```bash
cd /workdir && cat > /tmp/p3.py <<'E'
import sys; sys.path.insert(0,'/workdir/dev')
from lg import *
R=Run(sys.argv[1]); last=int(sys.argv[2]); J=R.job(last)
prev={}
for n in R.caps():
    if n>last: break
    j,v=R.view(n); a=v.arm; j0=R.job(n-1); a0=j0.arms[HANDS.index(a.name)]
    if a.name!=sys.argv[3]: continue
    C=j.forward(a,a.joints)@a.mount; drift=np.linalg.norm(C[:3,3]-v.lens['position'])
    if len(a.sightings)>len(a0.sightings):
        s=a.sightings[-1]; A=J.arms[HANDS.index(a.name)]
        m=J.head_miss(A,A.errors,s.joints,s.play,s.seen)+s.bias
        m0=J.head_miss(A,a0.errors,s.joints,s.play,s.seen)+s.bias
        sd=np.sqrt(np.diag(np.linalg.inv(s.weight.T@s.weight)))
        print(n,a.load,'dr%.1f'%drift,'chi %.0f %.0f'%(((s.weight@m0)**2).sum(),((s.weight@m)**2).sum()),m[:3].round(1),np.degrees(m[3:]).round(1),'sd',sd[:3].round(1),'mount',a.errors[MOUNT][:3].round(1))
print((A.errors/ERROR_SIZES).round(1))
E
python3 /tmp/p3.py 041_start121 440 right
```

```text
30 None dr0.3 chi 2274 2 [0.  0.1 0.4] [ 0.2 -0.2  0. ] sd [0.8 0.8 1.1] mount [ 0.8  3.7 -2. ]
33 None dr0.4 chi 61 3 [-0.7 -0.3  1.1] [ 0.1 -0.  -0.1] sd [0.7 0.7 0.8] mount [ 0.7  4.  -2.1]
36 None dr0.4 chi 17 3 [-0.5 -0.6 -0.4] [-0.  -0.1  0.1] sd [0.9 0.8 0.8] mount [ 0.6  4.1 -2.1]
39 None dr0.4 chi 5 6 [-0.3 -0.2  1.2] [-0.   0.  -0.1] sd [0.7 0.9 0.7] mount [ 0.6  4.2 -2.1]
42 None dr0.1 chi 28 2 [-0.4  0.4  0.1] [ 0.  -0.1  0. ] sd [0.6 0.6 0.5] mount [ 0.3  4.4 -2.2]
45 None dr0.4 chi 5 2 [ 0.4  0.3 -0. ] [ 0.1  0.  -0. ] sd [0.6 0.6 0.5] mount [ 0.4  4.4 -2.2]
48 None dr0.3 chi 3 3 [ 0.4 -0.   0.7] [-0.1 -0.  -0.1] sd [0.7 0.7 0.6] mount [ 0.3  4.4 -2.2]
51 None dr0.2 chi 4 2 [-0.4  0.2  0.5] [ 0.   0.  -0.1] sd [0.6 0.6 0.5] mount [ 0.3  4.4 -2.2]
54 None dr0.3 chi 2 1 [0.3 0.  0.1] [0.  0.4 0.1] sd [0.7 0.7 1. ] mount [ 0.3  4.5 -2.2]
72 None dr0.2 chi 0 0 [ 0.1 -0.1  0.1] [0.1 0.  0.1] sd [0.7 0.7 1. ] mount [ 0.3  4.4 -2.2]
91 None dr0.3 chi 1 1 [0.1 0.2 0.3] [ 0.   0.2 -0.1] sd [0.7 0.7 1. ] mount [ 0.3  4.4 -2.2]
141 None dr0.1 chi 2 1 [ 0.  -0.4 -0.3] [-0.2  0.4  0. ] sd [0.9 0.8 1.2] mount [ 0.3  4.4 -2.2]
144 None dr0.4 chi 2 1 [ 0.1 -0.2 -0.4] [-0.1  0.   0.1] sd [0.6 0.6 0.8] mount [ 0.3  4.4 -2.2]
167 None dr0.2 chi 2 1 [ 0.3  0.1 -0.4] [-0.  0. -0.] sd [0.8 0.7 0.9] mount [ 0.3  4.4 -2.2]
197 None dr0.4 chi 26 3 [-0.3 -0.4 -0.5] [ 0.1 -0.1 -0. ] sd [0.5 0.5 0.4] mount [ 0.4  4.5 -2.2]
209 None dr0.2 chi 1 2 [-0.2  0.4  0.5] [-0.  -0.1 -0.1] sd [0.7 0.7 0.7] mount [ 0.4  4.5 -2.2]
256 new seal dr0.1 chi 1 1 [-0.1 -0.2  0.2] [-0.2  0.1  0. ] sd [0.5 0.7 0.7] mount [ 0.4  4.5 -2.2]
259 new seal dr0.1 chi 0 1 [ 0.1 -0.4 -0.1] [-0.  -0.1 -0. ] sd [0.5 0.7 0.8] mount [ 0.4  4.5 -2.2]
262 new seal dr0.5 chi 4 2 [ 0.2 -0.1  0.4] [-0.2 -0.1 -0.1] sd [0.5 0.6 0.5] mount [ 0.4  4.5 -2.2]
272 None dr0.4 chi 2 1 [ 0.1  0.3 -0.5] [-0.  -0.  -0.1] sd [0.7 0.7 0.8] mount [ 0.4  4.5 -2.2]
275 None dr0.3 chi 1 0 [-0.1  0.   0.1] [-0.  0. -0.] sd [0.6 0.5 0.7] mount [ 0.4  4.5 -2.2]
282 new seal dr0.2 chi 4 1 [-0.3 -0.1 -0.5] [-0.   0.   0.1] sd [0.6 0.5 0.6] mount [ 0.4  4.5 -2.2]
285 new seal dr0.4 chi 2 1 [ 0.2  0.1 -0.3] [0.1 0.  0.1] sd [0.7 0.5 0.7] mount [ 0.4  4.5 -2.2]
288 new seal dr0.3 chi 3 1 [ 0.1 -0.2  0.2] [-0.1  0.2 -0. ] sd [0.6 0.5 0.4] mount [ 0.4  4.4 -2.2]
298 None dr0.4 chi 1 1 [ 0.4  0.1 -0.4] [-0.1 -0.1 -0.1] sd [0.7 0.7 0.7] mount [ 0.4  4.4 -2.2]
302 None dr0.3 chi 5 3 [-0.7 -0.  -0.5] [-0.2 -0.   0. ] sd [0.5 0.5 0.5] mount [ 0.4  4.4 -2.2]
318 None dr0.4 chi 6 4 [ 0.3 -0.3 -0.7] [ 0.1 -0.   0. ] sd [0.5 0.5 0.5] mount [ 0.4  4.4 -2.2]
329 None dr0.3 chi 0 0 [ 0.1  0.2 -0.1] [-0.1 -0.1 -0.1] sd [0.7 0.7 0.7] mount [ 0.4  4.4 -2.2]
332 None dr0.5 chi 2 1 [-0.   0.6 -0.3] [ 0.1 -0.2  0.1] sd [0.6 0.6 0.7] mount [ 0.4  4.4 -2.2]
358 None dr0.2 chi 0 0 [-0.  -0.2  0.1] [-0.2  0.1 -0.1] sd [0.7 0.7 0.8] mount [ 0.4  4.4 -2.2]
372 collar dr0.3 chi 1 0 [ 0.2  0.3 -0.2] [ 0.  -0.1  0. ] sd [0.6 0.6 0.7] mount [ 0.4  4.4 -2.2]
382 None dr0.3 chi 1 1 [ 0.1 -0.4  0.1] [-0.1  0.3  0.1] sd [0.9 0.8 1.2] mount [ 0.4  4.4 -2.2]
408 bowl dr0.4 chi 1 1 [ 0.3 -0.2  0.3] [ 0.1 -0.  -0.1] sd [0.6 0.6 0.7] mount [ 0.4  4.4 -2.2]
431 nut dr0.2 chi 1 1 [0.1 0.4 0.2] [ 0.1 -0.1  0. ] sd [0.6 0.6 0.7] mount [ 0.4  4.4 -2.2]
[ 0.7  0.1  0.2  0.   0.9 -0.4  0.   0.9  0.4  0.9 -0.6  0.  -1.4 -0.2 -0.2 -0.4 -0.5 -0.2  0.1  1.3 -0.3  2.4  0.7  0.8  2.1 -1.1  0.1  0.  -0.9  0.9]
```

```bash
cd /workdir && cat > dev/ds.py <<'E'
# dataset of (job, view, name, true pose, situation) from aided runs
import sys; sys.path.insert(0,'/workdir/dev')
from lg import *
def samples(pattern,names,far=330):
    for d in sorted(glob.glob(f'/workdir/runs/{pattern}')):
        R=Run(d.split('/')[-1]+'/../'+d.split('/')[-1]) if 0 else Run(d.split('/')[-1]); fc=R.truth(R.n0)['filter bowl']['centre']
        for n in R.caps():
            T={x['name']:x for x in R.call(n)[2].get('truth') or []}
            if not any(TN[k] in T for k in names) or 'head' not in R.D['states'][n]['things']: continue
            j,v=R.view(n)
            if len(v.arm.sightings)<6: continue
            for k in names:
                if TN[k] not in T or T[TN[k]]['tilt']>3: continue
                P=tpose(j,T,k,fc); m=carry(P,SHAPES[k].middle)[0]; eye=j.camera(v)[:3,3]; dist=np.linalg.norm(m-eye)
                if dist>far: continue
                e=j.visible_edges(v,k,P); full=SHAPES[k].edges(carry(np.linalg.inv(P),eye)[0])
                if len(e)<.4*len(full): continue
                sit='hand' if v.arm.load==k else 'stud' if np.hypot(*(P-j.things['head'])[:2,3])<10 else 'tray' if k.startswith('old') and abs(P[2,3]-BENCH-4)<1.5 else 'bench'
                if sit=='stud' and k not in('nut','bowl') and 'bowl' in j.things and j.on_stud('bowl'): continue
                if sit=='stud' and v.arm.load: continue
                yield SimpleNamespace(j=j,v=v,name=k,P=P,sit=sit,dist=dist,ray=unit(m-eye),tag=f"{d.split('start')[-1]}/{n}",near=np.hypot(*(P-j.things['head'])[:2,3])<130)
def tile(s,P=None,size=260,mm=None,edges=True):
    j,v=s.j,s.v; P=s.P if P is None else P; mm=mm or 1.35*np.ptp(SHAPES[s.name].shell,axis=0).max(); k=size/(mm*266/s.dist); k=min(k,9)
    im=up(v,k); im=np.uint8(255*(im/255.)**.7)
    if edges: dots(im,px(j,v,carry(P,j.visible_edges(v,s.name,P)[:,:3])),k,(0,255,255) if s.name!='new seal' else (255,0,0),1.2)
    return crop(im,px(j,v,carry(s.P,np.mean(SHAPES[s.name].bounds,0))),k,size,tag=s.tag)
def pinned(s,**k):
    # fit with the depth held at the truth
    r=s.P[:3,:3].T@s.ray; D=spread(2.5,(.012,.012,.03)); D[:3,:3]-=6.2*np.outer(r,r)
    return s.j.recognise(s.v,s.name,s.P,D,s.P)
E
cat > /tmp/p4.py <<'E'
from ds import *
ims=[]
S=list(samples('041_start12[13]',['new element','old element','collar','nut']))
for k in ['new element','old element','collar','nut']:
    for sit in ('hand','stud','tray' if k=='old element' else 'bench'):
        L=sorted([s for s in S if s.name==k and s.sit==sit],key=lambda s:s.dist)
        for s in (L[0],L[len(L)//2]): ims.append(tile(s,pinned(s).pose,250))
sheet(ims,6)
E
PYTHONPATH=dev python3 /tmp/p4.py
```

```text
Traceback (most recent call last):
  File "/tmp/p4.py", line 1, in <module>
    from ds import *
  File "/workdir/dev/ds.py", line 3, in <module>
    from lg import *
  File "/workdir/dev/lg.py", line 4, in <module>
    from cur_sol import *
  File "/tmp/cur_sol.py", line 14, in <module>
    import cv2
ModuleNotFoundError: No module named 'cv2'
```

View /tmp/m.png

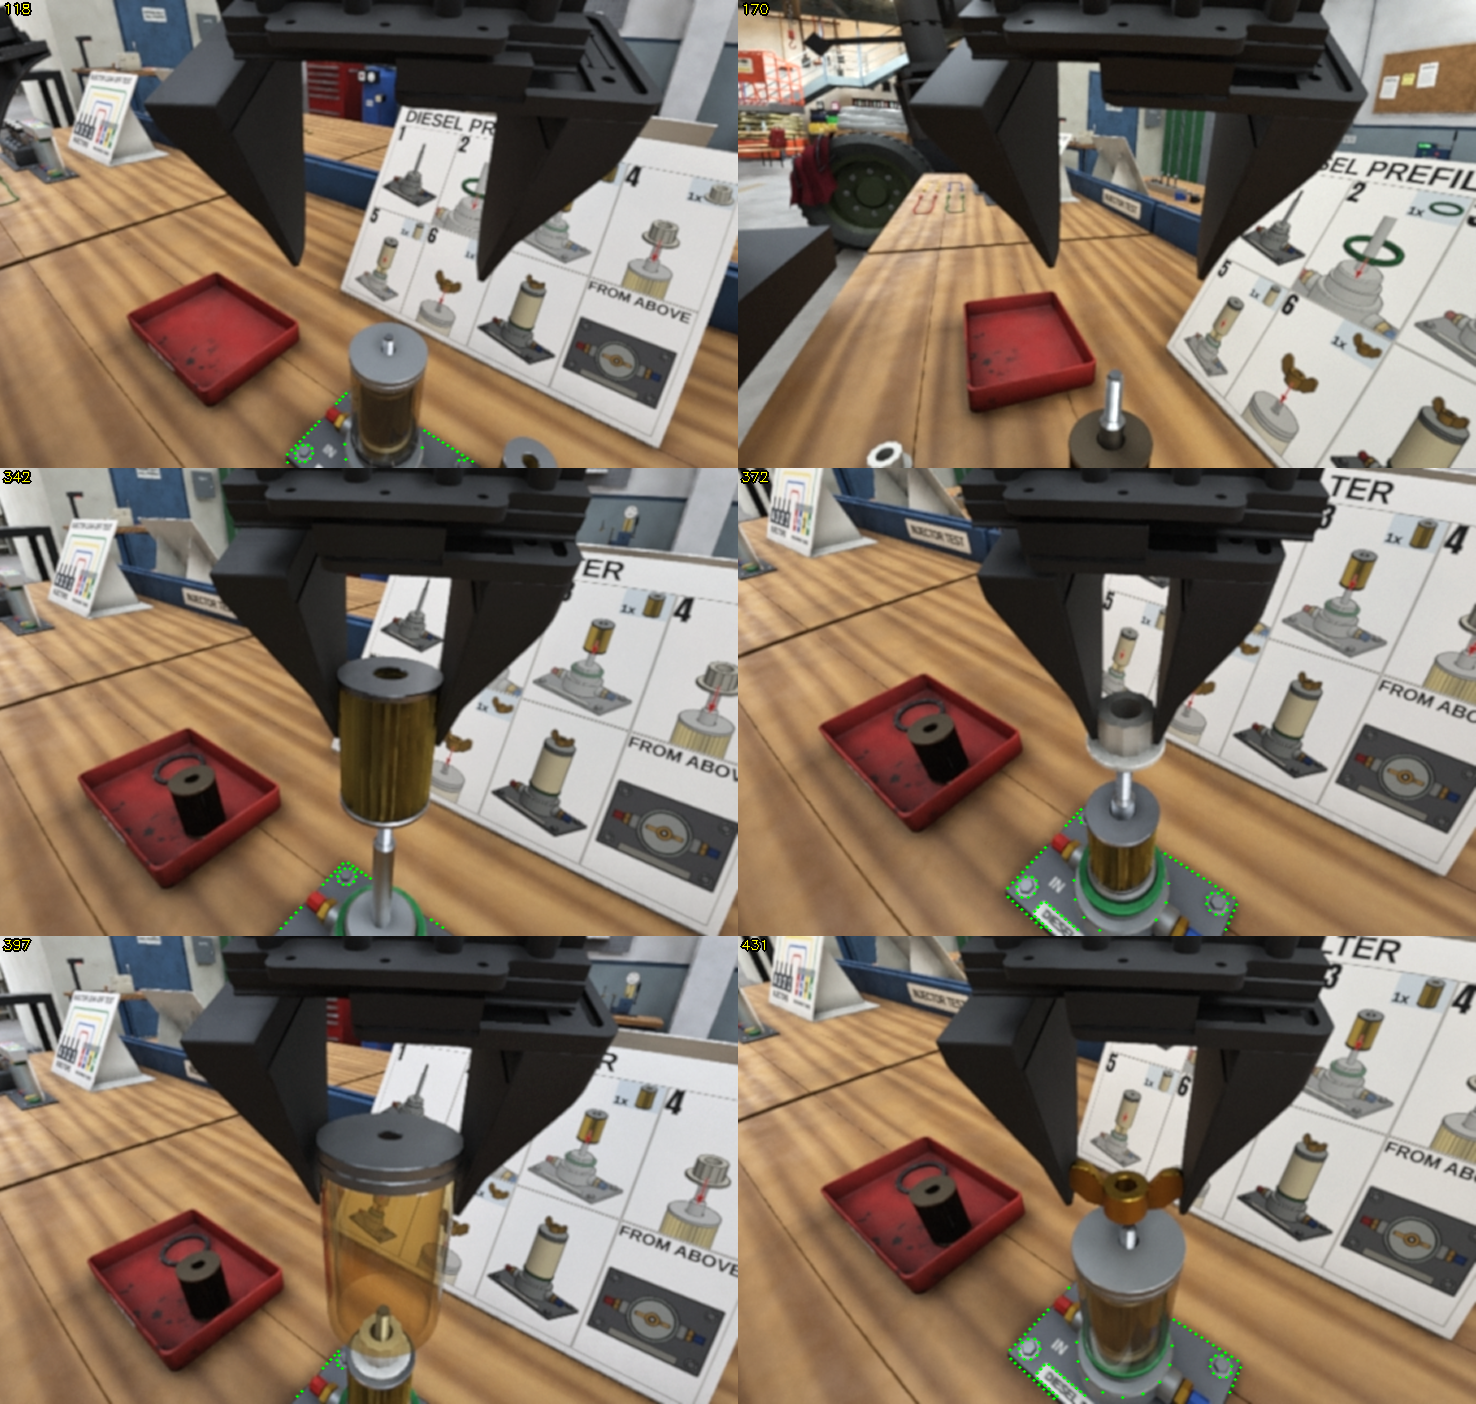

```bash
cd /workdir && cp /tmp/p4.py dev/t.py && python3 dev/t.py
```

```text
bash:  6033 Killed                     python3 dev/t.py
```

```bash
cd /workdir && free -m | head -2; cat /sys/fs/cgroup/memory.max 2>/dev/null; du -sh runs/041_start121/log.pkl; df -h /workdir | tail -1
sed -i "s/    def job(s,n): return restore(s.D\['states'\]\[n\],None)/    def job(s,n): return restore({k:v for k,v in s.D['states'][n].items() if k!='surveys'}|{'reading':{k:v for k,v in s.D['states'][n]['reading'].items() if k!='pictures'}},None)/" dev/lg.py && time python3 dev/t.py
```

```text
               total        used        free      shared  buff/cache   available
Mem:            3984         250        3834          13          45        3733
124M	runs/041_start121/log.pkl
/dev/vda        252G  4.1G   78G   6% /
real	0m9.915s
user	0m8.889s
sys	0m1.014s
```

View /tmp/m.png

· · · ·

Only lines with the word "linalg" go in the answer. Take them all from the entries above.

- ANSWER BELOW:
    C=j.forward(a,a.joints)@a.mount; drift=np.linalg.norm(C[:3,3]-v.lens['position'])
        sd=np.sqrt(np.diag(np.linalg.inv(s.weight.T@s.weight)))
                P=tpose(j,T,k,fc); m=carry(P,SHAPES[k].middle)[0]; eye=j.camera(v)[:3,3]; dist=np.linalg.norm(m-eye)
                e=j.visible_edges(v,k,P); full=SHAPES[k].edges(carry(np.linalg.inv(P),eye)[0])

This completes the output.